Student housing shortage expected to double over the coming years
The national housing crisis has serious consequences for those studying in the Netherlands on the hunt for affordable and appropriate housing. While the battle for rooms is already fierce, new figures reveal it is expected to worsen over the coming years.
Student housing shortage in the Netherlands
The housing shortage is a well-known fact among students in the Netherlands who regularly face long waiting lists, competitive viewings, and extortionate prices when looking for a room in their city of study. While the situation is already extremely stressful, figures released by Kences - the Centre for Student Housing - have revealed that the current shortage is expected to double by the 2024-2025 academic year.
According to Kences’ annual National Student Housing Monitor, last autumn 22.000 students were left without accommodation. Kences chief Jolan de Bie expects that, by 2024-2025, this figure will have risen to at least 50.000.
While 18.000 new student residences are expected to be built over the next three years, De Bie warns that it won’t be enough to combat the growing issue: “Only if they are actually built can the shortage be limited to 50.000 even in the quietest time of the year.”
Housing for international students at Dutch universities
De Bie expects the situation to be particularly competitive this year, as many second-year (international) students who chose to stay at home in their first year as a result of the coronavirus pandemic are now on the hunt for accommodation closer to their chosen university.
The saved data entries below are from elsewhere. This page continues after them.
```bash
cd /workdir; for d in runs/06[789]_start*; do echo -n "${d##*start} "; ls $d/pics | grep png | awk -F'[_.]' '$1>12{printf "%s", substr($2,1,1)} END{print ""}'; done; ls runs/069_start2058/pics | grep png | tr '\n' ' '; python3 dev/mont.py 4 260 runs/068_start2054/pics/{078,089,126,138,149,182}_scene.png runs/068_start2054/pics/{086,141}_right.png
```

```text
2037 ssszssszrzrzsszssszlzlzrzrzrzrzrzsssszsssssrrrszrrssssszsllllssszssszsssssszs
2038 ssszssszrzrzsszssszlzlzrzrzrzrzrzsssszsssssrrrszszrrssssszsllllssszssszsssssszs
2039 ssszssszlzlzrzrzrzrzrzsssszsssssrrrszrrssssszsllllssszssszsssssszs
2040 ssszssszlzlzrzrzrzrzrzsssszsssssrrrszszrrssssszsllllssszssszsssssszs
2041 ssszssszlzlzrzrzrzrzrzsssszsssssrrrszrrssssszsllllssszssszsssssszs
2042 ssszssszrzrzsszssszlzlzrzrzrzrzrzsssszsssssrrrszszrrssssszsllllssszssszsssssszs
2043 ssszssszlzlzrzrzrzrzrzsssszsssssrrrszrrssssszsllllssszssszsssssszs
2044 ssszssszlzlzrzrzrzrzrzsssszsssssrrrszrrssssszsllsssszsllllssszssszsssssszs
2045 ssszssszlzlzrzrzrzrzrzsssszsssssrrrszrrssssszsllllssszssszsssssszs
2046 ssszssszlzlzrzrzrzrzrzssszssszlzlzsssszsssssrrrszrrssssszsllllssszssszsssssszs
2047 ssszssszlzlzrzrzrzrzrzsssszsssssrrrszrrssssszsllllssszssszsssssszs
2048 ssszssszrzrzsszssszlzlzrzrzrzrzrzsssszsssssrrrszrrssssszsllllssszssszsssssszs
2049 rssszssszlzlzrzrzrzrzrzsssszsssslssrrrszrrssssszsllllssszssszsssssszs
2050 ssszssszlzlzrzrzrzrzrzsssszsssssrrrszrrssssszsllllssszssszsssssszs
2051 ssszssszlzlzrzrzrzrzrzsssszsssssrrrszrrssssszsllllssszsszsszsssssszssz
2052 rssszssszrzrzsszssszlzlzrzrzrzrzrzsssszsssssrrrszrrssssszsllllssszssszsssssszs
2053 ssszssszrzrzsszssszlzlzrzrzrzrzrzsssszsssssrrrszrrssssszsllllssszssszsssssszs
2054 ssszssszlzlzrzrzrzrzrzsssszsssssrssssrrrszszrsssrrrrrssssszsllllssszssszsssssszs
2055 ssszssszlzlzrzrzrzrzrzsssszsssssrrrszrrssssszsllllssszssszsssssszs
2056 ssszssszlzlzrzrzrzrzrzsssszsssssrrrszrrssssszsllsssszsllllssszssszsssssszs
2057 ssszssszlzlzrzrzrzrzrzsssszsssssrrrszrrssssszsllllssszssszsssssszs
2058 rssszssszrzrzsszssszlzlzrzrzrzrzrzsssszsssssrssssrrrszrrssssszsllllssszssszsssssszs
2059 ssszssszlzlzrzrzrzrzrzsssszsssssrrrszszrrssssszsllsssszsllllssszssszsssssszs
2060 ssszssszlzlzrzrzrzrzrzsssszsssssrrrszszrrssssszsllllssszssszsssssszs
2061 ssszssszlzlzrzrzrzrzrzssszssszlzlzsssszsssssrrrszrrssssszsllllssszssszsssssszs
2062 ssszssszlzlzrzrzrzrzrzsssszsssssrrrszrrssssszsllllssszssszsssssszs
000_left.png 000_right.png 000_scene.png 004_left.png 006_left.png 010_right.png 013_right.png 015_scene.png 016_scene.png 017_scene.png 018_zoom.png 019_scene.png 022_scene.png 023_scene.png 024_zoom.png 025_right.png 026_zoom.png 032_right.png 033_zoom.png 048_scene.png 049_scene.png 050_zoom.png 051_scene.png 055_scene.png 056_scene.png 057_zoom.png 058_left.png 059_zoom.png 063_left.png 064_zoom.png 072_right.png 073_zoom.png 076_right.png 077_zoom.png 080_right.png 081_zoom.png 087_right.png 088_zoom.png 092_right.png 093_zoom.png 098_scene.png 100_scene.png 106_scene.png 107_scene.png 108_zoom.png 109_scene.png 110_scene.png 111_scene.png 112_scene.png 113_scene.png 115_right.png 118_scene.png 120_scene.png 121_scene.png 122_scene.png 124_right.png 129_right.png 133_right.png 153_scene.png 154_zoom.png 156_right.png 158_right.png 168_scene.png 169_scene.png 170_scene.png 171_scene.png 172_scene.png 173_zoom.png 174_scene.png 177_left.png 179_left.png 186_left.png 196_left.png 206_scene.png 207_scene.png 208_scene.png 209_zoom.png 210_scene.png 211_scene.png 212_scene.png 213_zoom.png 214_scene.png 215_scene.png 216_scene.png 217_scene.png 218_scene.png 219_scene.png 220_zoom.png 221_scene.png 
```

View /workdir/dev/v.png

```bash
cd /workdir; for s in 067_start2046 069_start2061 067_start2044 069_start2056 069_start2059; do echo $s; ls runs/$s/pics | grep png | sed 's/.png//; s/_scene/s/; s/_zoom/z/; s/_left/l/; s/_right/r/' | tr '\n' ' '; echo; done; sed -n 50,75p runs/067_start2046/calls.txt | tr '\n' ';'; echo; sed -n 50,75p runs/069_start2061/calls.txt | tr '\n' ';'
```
A predicted increase in the number of international students is also likely to exacerbate the situation. It is expected that, after Brexit, many EU students will instead turn to Dutch universities. Not only is this demographic more desperate to find housing, but they are also unfamiliar with the Dutch housing market.
Therefore, some Dutch universities have attempted to warn international students about the severity of the situation. The University of Twente has appealed to foreign students who are yet to find accommodation to study elsewhere, while the University of Groningen has arranged for a temporary shelter for students without a room in the hopes that more will become available in the autumn.